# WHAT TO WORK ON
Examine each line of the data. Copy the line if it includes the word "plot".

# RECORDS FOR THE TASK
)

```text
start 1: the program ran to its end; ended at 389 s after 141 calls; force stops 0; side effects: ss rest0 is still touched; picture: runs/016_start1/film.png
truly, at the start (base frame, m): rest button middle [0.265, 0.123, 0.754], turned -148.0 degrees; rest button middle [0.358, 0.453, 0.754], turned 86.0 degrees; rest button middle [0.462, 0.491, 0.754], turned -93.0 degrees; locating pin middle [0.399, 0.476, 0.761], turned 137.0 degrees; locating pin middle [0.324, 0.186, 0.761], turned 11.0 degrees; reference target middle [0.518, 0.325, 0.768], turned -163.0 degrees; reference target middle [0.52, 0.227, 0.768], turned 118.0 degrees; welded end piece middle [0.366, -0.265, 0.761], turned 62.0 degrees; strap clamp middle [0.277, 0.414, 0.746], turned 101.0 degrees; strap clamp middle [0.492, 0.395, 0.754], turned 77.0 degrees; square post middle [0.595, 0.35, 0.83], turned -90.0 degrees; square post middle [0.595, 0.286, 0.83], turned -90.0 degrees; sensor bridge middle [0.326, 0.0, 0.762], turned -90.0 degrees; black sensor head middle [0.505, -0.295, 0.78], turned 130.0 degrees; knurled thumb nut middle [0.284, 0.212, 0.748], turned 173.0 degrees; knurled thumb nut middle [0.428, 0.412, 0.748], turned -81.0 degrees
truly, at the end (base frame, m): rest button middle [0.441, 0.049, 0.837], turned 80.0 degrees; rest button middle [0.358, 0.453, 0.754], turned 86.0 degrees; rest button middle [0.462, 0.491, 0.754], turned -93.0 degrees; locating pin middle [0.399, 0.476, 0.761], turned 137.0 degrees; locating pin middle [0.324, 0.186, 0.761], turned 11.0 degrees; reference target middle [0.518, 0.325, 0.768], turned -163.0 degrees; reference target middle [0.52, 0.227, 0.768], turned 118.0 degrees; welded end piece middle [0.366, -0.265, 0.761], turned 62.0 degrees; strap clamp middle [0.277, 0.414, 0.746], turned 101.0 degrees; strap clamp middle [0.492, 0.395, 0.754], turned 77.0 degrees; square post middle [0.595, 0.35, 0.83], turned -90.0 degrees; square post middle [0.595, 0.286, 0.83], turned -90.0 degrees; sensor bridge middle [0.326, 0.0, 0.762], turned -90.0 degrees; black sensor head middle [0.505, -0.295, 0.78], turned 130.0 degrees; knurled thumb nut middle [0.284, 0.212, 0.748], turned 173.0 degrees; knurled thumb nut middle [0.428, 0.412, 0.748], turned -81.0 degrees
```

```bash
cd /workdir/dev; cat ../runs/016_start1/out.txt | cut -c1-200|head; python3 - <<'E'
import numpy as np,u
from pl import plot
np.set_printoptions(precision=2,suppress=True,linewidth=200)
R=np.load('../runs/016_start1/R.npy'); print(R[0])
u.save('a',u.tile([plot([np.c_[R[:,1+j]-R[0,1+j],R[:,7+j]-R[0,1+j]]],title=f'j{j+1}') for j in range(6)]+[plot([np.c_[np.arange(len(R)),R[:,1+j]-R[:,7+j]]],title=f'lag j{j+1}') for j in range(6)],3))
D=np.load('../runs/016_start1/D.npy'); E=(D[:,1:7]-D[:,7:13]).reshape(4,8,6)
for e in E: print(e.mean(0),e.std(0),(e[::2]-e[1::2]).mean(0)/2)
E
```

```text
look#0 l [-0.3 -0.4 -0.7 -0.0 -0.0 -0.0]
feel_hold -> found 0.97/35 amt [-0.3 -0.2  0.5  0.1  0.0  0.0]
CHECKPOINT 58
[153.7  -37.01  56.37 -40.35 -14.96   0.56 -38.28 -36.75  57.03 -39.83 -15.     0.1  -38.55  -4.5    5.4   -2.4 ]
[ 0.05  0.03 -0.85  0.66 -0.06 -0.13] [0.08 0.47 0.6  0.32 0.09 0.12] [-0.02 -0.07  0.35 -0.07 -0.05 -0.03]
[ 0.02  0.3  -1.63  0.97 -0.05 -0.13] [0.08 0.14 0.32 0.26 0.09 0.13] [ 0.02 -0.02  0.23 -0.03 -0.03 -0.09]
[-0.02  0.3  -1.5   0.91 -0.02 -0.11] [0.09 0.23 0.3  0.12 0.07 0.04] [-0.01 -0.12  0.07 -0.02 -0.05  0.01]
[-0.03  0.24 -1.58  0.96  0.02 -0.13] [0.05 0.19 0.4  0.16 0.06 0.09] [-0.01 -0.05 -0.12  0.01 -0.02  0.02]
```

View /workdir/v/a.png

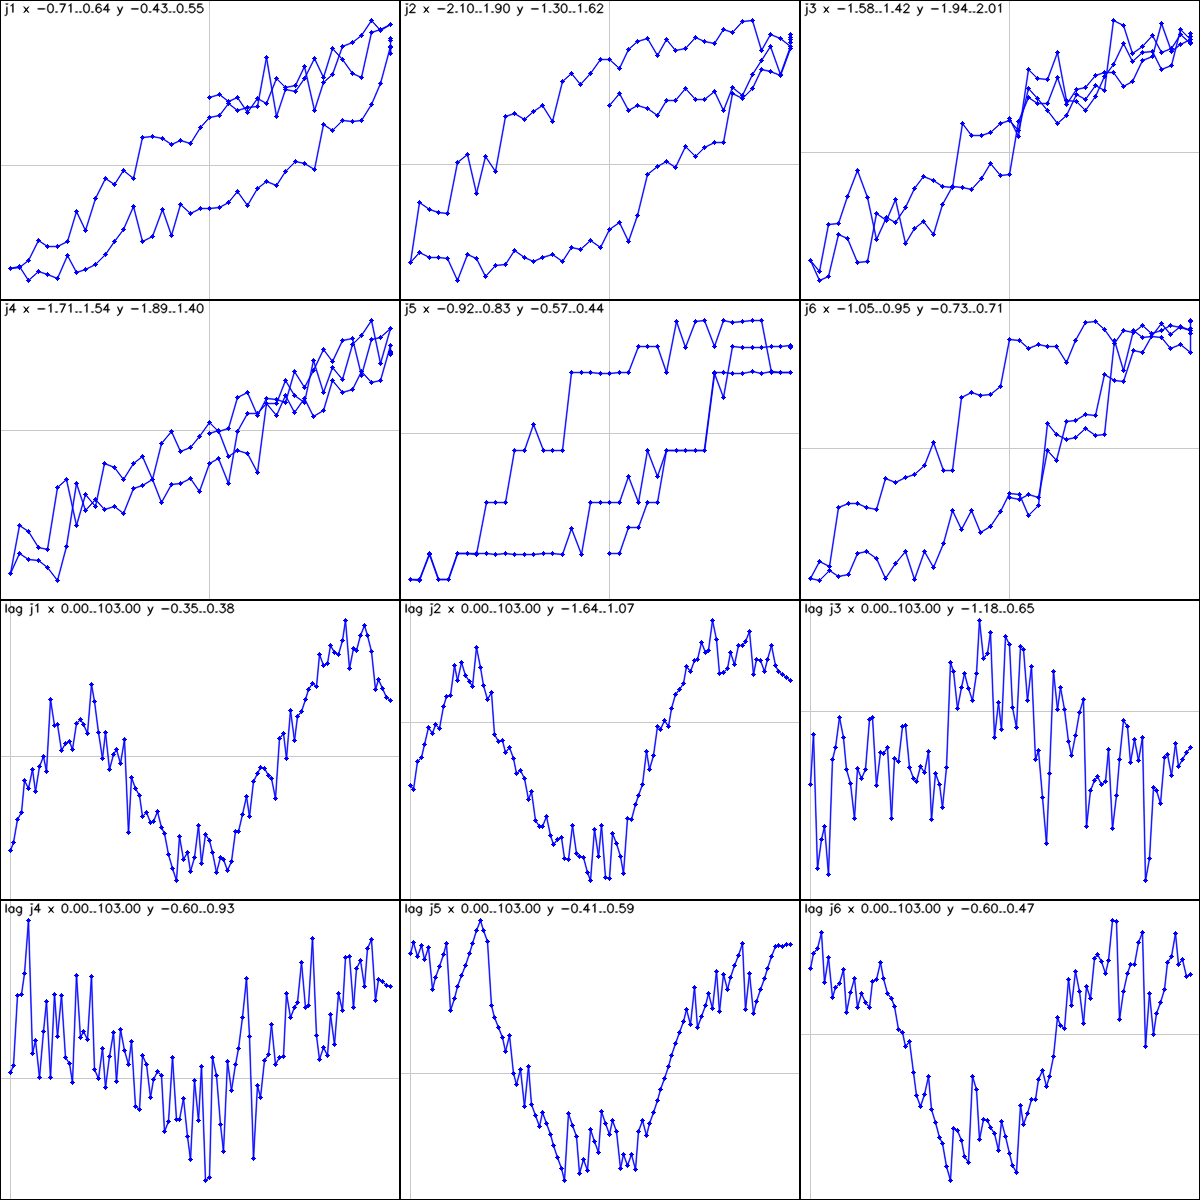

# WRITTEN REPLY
from pl import plot
u.save('a',u.tile([plot([np.c_[R[:,1+j]-R[0,1+j],R[:,7+j]-R[0,1+j]]],title=f'j{j+1}') for j in range(6)]+[plot([np.c_[np.arange(len(R)),R[:,1+j]-R[:,7+j]]],title=f'lag j{j+1}') for j in range(6)],3))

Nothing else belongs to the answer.